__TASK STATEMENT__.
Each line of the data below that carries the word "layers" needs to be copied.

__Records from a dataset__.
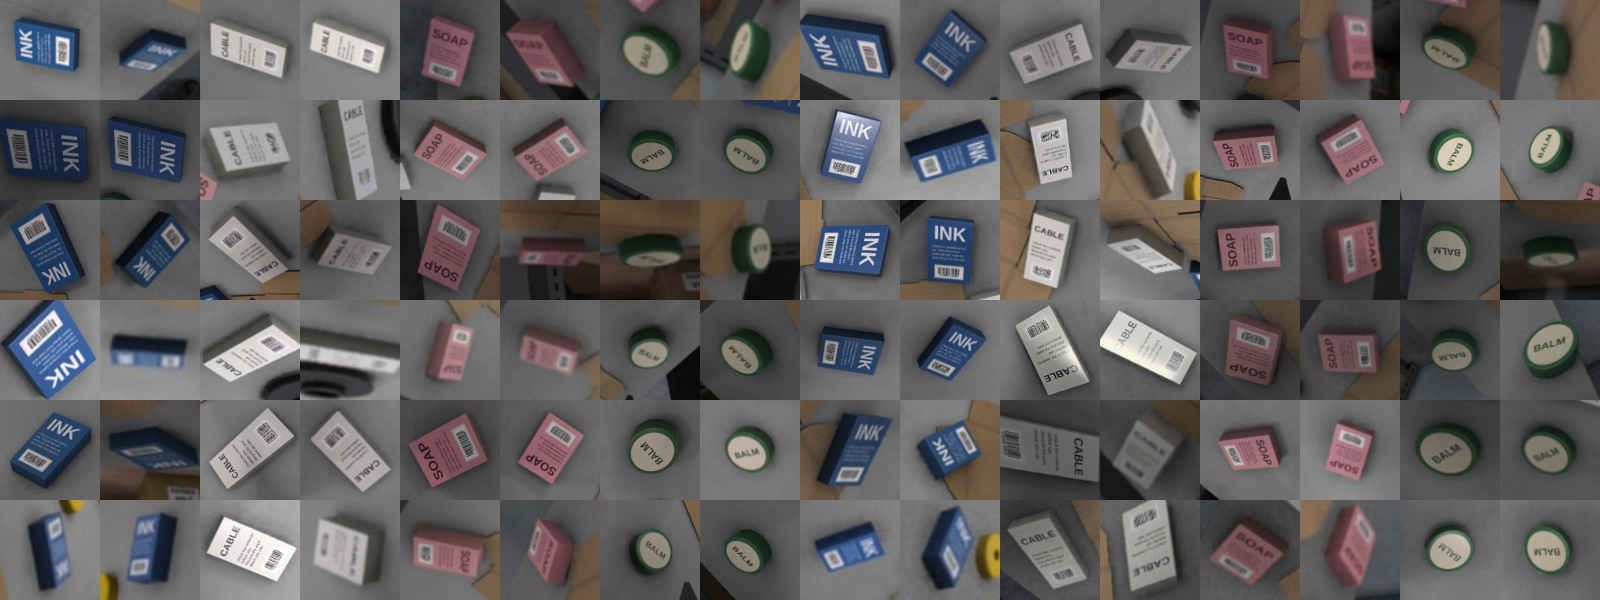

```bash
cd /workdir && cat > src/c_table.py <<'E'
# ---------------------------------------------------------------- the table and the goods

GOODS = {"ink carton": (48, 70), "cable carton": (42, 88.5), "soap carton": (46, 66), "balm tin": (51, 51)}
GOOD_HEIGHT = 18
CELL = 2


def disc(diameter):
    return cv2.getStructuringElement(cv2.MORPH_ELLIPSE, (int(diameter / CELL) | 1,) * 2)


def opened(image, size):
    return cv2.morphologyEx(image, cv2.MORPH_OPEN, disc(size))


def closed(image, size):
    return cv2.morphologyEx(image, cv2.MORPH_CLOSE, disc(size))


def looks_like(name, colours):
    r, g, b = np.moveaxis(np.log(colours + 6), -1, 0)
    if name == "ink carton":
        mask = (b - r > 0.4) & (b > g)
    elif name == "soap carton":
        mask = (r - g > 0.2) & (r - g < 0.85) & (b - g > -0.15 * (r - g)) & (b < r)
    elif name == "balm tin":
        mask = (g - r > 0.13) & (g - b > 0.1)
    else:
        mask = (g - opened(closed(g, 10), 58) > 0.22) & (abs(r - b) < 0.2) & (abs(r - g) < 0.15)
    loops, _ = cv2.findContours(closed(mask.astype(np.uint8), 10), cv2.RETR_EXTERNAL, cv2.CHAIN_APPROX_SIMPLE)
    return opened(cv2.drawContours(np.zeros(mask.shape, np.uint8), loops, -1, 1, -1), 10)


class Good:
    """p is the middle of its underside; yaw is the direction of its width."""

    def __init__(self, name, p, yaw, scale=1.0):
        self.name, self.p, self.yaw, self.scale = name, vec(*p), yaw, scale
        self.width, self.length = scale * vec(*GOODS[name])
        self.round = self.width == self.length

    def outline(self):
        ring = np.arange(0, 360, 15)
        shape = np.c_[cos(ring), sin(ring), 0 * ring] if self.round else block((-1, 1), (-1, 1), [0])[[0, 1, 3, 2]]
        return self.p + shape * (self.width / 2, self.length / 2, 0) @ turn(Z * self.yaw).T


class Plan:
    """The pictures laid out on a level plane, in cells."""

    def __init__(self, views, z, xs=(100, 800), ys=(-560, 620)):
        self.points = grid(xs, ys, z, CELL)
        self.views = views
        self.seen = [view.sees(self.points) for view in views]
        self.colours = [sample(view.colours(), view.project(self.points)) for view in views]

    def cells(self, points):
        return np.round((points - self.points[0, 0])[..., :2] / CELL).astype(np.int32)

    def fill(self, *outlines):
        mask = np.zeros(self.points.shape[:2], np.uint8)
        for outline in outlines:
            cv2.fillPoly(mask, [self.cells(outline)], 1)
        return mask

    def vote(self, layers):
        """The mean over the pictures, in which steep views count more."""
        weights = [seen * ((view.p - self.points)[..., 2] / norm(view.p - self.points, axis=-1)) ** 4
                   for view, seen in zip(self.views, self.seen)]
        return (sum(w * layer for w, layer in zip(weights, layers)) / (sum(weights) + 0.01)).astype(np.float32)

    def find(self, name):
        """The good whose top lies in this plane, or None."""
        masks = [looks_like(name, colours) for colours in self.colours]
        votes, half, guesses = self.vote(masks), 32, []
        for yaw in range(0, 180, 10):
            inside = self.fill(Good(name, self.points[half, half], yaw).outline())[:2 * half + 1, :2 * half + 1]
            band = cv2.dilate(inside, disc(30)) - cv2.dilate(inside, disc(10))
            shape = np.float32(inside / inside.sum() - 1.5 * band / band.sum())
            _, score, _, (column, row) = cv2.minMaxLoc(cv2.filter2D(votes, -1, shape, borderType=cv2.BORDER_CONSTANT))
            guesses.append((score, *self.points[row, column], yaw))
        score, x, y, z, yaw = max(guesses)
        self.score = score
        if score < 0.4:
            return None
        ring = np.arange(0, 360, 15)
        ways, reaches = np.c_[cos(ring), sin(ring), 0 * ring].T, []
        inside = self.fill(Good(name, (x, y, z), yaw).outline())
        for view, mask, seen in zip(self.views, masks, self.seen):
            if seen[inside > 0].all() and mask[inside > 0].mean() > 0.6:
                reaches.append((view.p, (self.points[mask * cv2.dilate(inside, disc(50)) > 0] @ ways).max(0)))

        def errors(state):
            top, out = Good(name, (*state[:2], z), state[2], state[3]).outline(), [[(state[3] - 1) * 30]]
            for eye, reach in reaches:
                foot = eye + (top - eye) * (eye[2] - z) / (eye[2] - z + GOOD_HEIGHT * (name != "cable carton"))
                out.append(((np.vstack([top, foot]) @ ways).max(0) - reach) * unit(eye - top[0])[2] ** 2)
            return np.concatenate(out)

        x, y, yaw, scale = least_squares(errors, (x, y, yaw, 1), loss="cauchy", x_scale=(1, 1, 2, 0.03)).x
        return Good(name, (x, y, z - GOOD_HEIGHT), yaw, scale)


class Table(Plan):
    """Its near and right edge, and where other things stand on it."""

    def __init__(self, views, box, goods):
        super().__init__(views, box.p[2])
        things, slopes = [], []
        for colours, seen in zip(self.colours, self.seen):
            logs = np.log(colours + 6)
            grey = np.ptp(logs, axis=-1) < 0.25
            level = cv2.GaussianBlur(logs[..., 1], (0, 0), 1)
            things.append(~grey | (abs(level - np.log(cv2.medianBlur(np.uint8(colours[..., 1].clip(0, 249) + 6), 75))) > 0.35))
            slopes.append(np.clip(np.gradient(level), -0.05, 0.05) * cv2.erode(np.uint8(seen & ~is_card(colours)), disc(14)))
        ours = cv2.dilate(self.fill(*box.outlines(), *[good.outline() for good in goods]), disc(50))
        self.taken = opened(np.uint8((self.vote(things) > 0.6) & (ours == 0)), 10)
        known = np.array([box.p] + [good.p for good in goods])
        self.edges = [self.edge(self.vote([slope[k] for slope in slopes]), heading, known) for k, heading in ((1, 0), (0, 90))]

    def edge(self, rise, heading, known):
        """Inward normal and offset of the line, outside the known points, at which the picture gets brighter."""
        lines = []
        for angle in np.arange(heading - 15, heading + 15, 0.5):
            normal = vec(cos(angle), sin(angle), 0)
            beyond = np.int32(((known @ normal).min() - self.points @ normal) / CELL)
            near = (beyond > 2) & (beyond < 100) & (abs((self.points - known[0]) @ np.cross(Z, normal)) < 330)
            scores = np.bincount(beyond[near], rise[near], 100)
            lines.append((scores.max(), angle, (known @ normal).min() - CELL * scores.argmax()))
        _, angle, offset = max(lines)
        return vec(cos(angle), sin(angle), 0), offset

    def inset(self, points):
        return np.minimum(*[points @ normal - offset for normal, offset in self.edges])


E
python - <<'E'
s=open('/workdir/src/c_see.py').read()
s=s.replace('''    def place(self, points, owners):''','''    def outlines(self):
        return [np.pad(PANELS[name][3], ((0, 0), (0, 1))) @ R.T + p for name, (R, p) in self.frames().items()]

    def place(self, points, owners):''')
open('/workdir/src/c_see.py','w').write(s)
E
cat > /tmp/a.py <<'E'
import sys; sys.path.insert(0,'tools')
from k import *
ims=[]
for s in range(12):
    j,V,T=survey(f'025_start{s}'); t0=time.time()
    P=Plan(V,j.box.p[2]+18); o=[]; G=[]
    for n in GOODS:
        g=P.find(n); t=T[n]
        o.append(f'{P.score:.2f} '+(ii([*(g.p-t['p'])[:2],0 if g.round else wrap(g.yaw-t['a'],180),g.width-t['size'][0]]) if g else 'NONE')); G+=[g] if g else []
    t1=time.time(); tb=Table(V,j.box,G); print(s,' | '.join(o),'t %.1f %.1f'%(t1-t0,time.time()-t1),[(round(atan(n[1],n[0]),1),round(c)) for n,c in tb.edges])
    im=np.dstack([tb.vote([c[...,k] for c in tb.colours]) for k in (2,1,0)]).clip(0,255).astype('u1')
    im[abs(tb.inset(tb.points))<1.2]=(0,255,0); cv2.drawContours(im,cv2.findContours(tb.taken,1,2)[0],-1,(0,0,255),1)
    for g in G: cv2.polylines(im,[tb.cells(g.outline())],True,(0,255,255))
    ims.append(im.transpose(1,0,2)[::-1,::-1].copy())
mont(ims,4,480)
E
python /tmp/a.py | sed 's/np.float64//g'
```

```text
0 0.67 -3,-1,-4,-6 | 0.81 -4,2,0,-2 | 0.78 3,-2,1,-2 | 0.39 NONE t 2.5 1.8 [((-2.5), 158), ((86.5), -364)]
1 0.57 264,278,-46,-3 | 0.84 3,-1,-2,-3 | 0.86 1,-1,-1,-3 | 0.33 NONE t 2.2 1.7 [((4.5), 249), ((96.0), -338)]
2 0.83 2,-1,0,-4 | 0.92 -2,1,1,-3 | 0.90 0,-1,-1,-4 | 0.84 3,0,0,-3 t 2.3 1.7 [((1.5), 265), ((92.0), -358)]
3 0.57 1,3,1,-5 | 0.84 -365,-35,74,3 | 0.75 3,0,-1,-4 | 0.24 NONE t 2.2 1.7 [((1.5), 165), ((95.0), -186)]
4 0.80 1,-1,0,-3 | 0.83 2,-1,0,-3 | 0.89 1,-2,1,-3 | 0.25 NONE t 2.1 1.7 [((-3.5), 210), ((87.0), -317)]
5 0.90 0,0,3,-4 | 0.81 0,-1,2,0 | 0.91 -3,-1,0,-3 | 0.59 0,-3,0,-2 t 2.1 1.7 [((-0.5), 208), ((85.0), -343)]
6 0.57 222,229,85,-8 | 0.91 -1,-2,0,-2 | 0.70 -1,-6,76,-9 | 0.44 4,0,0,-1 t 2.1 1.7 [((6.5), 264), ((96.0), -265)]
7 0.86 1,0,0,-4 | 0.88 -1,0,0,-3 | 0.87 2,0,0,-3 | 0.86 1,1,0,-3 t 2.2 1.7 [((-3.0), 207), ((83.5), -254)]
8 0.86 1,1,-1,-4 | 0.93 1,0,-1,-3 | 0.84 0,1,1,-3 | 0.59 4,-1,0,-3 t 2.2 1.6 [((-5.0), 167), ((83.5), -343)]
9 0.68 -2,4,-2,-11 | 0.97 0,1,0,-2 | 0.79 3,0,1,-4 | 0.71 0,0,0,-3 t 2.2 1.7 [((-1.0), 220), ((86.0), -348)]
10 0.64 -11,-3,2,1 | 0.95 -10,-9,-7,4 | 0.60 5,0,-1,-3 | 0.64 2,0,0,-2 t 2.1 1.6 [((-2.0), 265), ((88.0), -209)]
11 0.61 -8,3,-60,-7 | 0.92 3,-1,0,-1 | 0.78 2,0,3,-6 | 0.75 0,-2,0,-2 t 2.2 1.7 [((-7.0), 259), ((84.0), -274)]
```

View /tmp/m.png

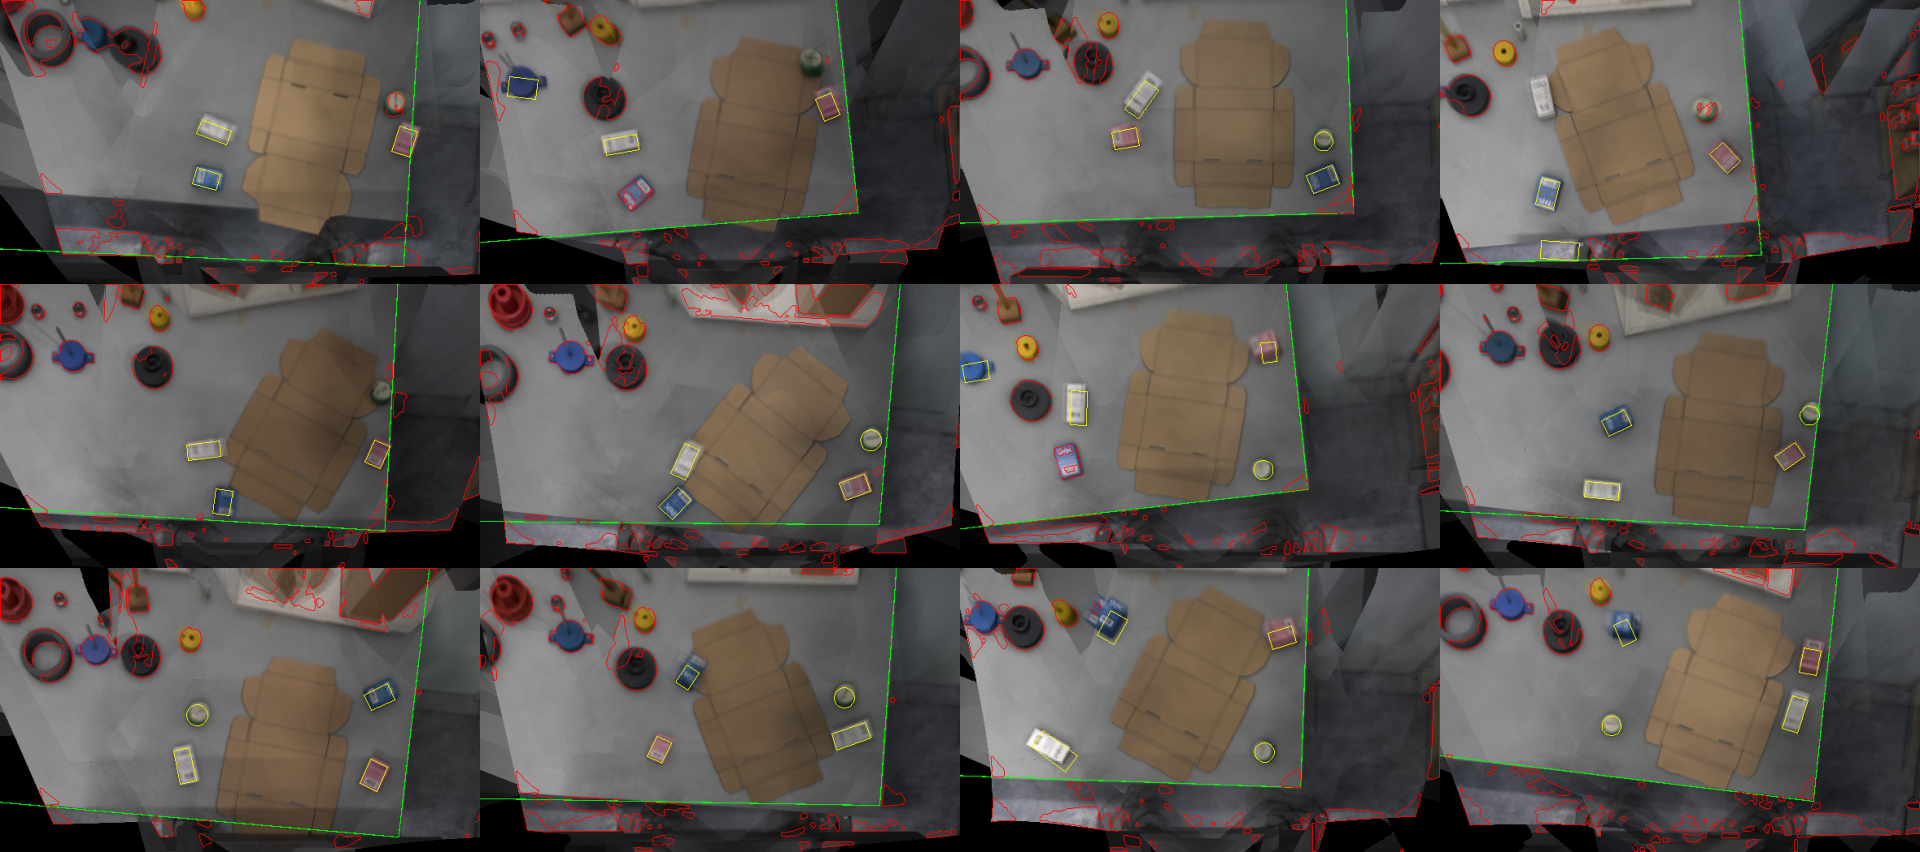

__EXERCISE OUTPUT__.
    def vote(self, layers):
        return (sum(w * layer for w, layer in zip(weights, layers)) / (sum(weights) + 0.01)).astype(np.float32)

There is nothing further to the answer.